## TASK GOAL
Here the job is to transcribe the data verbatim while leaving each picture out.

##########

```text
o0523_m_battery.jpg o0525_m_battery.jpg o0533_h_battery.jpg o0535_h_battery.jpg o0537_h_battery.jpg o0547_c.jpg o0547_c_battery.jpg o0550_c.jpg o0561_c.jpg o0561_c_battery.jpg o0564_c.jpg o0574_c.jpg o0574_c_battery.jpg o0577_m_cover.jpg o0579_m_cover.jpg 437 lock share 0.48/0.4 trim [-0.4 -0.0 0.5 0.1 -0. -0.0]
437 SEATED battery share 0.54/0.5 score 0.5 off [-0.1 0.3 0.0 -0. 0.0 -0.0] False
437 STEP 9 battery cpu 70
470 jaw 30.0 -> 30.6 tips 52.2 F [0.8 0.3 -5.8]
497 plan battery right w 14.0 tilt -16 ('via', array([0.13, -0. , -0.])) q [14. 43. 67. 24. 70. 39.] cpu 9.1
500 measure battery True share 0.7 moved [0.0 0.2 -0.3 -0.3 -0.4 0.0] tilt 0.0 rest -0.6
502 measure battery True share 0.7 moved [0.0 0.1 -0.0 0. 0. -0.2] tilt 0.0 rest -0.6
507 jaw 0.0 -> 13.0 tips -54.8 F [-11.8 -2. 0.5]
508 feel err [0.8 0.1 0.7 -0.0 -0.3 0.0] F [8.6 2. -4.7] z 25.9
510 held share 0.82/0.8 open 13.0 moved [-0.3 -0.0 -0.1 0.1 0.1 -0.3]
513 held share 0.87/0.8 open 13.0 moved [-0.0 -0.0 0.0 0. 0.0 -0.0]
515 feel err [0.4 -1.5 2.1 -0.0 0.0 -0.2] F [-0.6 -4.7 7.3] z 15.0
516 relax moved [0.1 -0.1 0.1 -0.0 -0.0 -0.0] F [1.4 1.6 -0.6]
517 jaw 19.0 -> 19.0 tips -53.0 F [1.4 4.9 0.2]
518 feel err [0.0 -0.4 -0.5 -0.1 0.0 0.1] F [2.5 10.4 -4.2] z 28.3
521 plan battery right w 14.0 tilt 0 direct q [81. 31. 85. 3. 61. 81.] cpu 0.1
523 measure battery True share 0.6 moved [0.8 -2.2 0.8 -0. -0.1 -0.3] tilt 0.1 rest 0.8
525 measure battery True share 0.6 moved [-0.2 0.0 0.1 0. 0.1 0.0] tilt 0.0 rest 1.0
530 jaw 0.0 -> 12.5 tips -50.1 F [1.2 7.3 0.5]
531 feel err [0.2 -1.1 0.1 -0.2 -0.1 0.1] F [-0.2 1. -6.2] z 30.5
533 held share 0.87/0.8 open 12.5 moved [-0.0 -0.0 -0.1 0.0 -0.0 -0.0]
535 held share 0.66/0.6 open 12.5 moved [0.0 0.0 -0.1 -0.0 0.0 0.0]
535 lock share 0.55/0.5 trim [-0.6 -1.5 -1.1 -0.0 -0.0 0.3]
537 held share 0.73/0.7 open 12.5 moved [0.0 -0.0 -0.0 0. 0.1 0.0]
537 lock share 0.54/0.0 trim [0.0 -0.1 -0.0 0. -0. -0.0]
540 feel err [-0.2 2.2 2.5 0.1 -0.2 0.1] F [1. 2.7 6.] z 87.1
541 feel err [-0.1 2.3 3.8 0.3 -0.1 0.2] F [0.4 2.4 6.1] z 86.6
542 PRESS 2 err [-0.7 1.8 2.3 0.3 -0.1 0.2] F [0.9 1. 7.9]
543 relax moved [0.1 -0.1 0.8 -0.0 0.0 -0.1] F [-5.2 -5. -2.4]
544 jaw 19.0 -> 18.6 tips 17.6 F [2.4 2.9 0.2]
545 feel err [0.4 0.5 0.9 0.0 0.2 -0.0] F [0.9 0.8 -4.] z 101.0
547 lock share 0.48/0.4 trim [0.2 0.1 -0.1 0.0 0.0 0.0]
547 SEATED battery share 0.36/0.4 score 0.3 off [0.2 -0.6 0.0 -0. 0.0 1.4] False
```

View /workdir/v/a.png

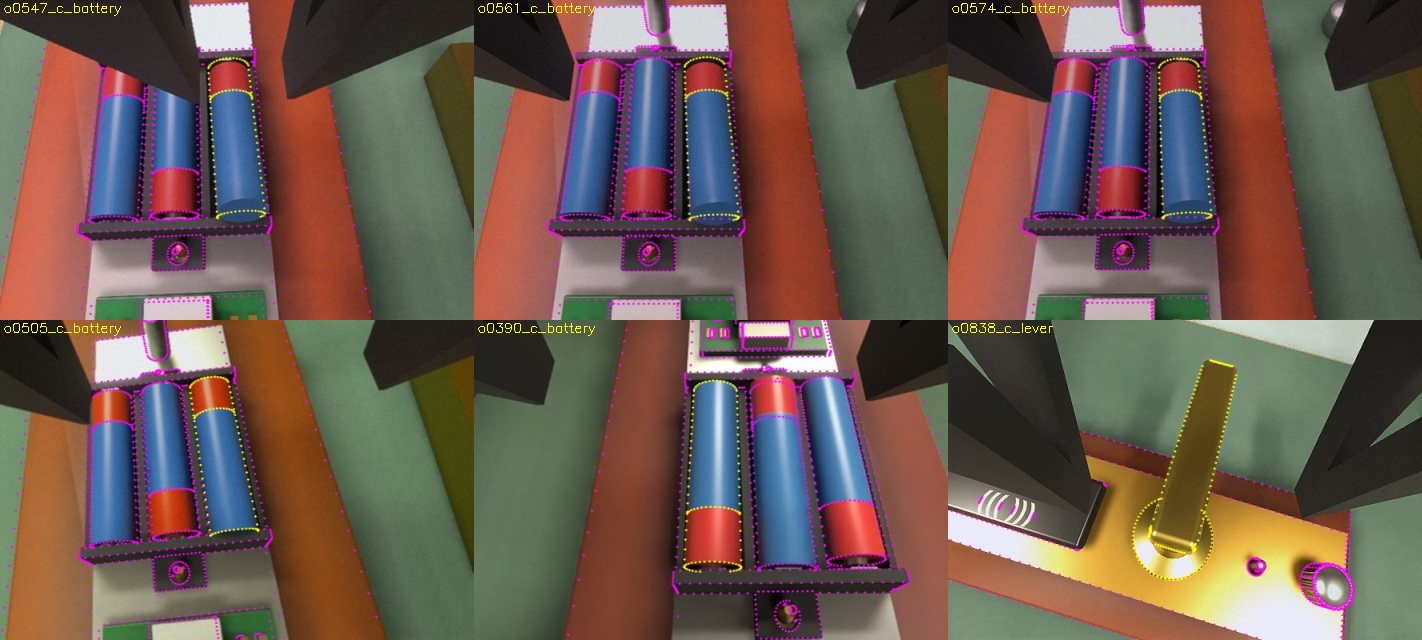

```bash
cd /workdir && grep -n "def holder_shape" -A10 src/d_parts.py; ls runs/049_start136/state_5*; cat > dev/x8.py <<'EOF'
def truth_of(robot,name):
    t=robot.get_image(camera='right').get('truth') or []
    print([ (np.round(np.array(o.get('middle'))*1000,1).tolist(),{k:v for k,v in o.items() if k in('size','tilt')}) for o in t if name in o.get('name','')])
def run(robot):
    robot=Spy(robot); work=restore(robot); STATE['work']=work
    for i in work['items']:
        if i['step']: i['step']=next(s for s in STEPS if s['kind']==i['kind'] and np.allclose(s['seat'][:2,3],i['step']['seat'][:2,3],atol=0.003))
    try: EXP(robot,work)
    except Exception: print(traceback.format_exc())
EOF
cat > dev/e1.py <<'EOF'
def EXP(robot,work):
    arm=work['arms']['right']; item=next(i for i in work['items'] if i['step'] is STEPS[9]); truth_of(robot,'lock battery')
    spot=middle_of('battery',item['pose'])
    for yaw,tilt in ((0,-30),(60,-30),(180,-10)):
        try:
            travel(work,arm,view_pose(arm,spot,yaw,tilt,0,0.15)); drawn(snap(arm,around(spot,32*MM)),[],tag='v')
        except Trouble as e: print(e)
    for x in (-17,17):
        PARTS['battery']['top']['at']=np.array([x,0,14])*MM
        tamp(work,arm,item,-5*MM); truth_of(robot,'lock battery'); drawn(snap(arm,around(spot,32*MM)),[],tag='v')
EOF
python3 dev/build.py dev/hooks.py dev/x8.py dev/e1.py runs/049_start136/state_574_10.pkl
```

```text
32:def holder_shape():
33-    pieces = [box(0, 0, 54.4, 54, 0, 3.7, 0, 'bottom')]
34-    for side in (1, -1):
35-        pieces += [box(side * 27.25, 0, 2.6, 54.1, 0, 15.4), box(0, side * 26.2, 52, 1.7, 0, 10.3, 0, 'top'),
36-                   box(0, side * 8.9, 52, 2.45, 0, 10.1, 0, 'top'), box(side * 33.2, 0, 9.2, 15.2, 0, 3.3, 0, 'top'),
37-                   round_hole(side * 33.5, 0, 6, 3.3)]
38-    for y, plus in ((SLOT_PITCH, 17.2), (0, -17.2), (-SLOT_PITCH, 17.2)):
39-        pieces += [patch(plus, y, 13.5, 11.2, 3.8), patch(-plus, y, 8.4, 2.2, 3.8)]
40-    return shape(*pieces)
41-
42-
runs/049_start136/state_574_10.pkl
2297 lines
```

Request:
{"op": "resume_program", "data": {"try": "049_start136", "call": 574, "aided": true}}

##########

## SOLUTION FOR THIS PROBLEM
```text
o0523_m_battery.jpg o0525_m_battery.jpg o0533_h_battery.jpg o0535_h_battery.jpg o0537_h_battery.jpg o0547_c.jpg o0547_c_battery.jpg o0550_c.jpg o0561_c.jpg o0561_c_battery.jpg o0564_c.jpg o0574_c.jpg o0574_c_battery.jpg o0577_m_cover.jpg o0579_m_cover.jpg 437 lock share 0.48/0.4 trim [-0.4 -0.0 0.5 0.1 -0. -0.0]
437 SEATED battery share 0.54/0.5 score 0.5 off [-0.1 0.3 0.0 -0. 0.0 -0.0] False
437 STEP 9 battery cpu 70
470 jaw 30.0 -> 30.6 tips 52.2 F [0.8 0.3 -5.8]
497 plan battery right w 14.0 tilt -16 ('via', array([0.13, -0. , -0.])) q [14. 43. 67. 24. 70. 39.] cpu 9.1
500 measure battery True share 0.7 moved [0.0 0.2 -0.3 -0.3 -0.4 0.0] tilt 0.0 rest -0.6
502 measure battery True share 0.7 moved [0.0 0.1 -0.0 0. 0. -0.2] tilt 0.0 rest -0.6
507 jaw 0.0 -> 13.0 tips -54.8 F [-11.8 -2. 0.5]
508 feel err [0.8 0.1 0.7 -0.0 -0.3 0.0] F [8.6 2. -4.7] z 25.9
510 held share 0.82/0.8 open 13.0 moved [-0.3 -0.0 -0.1 0.1 0.1 -0.3]
513 held share 0.87/0.8 open 13.0 moved [-0.0 -0.0 0.0 0. 0.0 -0.0]
515 feel err [0.4 -1.5 2.1 -0.0 0.0 -0.2] F [-0.6 -4.7 7.3] z 15.0
516 relax moved [0.1 -0.1 0.1 -0.0 -0.0 -0.0] F [1.4 1.6 -0.6]
517 jaw 19.0 -> 19.0 tips -53.0 F [1.4 4.9 0.2]
518 feel err [0.0 -0.4 -0.5 -0.1 0.0 0.1] F [2.5 10.4 -4.2] z 28.3
521 plan battery right w 14.0 tilt 0 direct q [81. 31. 85. 3. 61. 81.] cpu 0.1
523 measure battery True share 0.6 moved [0.8 -2.2 0.8 -0. -0.1 -0.3] tilt 0.1 rest 0.8
525 measure battery True share 0.6 moved [-0.2 0.0 0.1 0. 0.1 0.0] tilt 0.0 rest 1.0
530 jaw 0.0 -> 12.5 tips -50.1 F [1.2 7.3 0.5]
531 feel err [0.2 -1.1 0.1 -0.2 -0.1 0.1] F [-0.2 1. -6.2] z 30.5
533 held share 0.87/0.8 open 12.5 moved [-0.0 -0.0 -0.1 0.0 -0.0 -0.0]
535 held share 0.66/0.6 open 12.5 moved [0.0 0.0 -0.1 -0.0 0.0 0.0]
535 lock share 0.55/0.5 trim [-0.6 -1.5 -1.1 -0.0 -0.0 0.3]
537 held share 0.73/0.7 open 12.5 moved [0.0 -0.0 -0.0 0. 0.1 0.0]
537 lock share 0.54/0.0 trim [0.0 -0.1 -0.0 0. -0. -0.0]
540 feel err [-0.2 2.2 2.5 0.1 -0.2 0.1] F [1. 2.7 6.] z 87.1
541 feel err [-0.1 2.3 3.8 0.3 -0.1 0.2] F [0.4 2.4 6.1] z 86.6
542 PRESS 2 err [-0.7 1.8 2.3 0.3 -0.1 0.2] F [0.9 1. 7.9]
543 relax moved [0.1 -0.1 0.8 -0.0 0.0 -0.1] F [-5.2 -5. -2.4]
544 jaw 19.0 -> 18.6 tips 17.6 F [2.4 2.9 0.2]
545 feel err [0.4 0.5 0.9 0.0 0.2 -0.0] F [0.9 0.8 -4.] z 101.0
547 lock share 0.48/0.4 trim [0.2 0.1 -0.1 0.0 0.0 0.0]
547 SEATED battery share 0.36/0.4 score 0.3 off [0.2 -0.6 0.0 -0. 0.0 1.4] False
```

View /workdir/v/a.png


```bash
cd /workdir && grep -n "def holder_shape" -A10 src/d_parts.py; ls runs/049_start136/state_5*; cat > dev/x8.py <<'EOF'
def truth_of(robot,name):
    t=robot.get_image(camera='right').get('truth') or []
    print([ (np.round(np.array(o.get('middle'))*1000,1).tolist(),{k:v for k,v in o.items() if k in('size','tilt')}) for o in t if name in o.get('name','')])
def run(robot):
    robot=Spy(robot); work=restore(robot); STATE['work']=work
    for i in work['items']:
        if i['step']: i['step']=next(s for s in STEPS if s['kind']==i['kind'] and np.allclose(s['seat'][:2,3],i['step']['seat'][:2,3],atol=0.003))
    try: EXP(robot,work)
    except Exception: print(traceback.format_exc())
EOF
cat > dev/e1.py <<'EOF'
def EXP(robot,work):
    arm=work['arms']['right']; item=next(i for i in work['items'] if i['step'] is STEPS[9]); truth_of(robot,'lock battery')
    spot=middle_of('battery',item['pose'])
    for yaw,tilt in ((0,-30),(60,-30),(180,-10)):
        try:
            travel(work,arm,view_pose(arm,spot,yaw,tilt,0,0.15)); drawn(snap(arm,around(spot,32*MM)),[],tag='v')
        except Trouble as e: print(e)
    for x in (-17,17):
        PARTS['battery']['top']['at']=np.array([x,0,14])*MM
        tamp(work,arm,item,-5*MM); truth_of(robot,'lock battery'); drawn(snap(arm,around(spot,32*MM)),[],tag='v')
EOF
python3 dev/build.py dev/hooks.py dev/x8.py dev/e1.py runs/049_start136/state_574_10.pkl
```

```text
32:def holder_shape():
33-    pieces = [box(0, 0, 54.4, 54, 0, 3.7, 0, 'bottom')]
34-    for side in (1, -1):
35-        pieces += [box(side * 27.25, 0, 2.6, 54.1, 0, 15.4), box(0, side * 26.2, 52, 1.7, 0, 10.3, 0, 'top'),
36-                   box(0, side * 8.9, 52, 2.45, 0, 10.1, 0, 'top'), box(side * 33.2, 0, 9.2, 15.2, 0, 3.3, 0, 'top'),
37-                   round_hole(side * 33.5, 0, 6, 3.3)]
38-    for y, plus in ((SLOT_PITCH, 17.2), (0, -17.2), (-SLOT_PITCH, 17.2)):
39-        pieces += [patch(plus, y, 13.5, 11.2, 3.8), patch(-plus, y, 8.4, 2.2, 3.8)]
40-    return shape(*pieces)
41-
42-
runs/049_start136/state_574_10.pkl
2297 lines
```

Request:
{"op": "resume_program", "data": {"try": "049_start136", "call": 574, "aided": true}}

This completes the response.